Modernizing the ledger: Inside the quest to solidify India’s economic data

New Delhi: Earlier this year, the government issued a much-awaited update to the methods by which it measures national income and gross domestic product (GDP).

According to the government, key reforms to the way GDP is calculated “include revising the base years of GDP and price indices, strengthening the measurement of the informal and services sectors, improving labour market statistics, adopting advanced survey methods and technology, and enhancing transparency…”

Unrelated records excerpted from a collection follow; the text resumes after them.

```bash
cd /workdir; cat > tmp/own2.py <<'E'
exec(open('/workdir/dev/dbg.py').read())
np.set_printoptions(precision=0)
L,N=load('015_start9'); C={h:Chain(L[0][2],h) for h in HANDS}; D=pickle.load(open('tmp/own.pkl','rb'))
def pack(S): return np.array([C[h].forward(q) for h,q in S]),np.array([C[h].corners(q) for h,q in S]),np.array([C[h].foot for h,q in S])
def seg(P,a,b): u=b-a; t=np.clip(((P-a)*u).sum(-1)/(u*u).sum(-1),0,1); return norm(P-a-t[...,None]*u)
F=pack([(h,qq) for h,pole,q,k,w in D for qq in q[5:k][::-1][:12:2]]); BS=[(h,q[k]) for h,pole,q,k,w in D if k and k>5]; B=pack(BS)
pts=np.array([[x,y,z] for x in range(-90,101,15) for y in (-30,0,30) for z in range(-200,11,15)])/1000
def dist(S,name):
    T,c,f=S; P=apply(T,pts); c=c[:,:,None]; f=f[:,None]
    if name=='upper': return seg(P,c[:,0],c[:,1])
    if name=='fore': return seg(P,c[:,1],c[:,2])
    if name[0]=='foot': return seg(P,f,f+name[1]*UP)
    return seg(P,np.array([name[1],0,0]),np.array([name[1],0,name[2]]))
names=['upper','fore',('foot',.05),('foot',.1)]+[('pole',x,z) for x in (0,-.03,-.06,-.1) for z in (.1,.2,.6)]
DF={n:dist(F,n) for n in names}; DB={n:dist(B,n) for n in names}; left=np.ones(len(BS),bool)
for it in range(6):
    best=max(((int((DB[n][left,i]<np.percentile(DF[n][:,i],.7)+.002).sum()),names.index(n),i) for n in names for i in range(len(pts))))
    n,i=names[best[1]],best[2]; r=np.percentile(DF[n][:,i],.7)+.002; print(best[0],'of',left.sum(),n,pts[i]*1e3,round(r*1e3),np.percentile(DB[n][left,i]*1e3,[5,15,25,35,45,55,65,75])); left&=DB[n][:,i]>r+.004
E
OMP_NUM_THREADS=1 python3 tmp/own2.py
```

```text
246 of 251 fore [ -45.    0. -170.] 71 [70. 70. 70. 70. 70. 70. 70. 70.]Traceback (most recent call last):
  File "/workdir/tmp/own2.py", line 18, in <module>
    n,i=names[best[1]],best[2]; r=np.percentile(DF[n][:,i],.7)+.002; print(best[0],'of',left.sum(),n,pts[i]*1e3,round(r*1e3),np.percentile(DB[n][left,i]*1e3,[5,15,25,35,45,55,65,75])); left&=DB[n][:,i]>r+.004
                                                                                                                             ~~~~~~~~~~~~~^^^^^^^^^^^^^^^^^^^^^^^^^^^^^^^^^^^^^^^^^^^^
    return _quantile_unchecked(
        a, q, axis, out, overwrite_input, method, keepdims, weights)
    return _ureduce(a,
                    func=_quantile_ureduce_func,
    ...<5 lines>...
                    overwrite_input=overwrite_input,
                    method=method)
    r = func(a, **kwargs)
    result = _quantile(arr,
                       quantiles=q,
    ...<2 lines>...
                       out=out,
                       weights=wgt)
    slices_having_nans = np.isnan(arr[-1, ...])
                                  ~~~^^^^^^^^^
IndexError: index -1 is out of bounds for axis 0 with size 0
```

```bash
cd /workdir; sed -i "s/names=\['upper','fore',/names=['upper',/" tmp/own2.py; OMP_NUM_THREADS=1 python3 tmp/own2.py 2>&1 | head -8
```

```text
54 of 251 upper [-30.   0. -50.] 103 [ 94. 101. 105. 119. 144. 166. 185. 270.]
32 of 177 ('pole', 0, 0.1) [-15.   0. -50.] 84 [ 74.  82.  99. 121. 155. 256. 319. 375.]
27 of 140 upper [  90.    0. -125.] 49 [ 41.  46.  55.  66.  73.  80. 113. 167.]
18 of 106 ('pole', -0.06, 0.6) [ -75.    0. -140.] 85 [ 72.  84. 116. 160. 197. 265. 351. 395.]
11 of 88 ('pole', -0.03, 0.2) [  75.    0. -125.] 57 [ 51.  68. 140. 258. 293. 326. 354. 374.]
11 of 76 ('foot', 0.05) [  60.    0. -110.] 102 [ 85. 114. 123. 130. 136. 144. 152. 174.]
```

Based on the new methodology, India’s GDP grew 7.2%, 7.1% and 7.6% in real (inflation-adjusted) terms in FY24, FY25, and FY26, respectively, compared to the 9.2%, 6.5% and 7.4% growth rates last estimated using the old methodology. In absolute terms, GDP is now lower than previously pegged: at current prices (not adjusted for inflation), India added 345.47 trillion in economic output in 2025-26, not 357.14 trillion as believed using the old technique. The three years before this, the only ones for which data is available based on both methods, also saw GDP shrink by 2.9-3.8%.

The details seem arcane and of interest only to statisticians. But the changes gain credence as they come after almost 10 years of sharp criticism by researchers and academics of the way the government calculated such statistics, and of the impression that those calculations gave of the health of the Indian economy as a whole. Bluntly put, the criticism was that the way GDP was calculated portrayed as being healthier, and faster growing, than it actually was.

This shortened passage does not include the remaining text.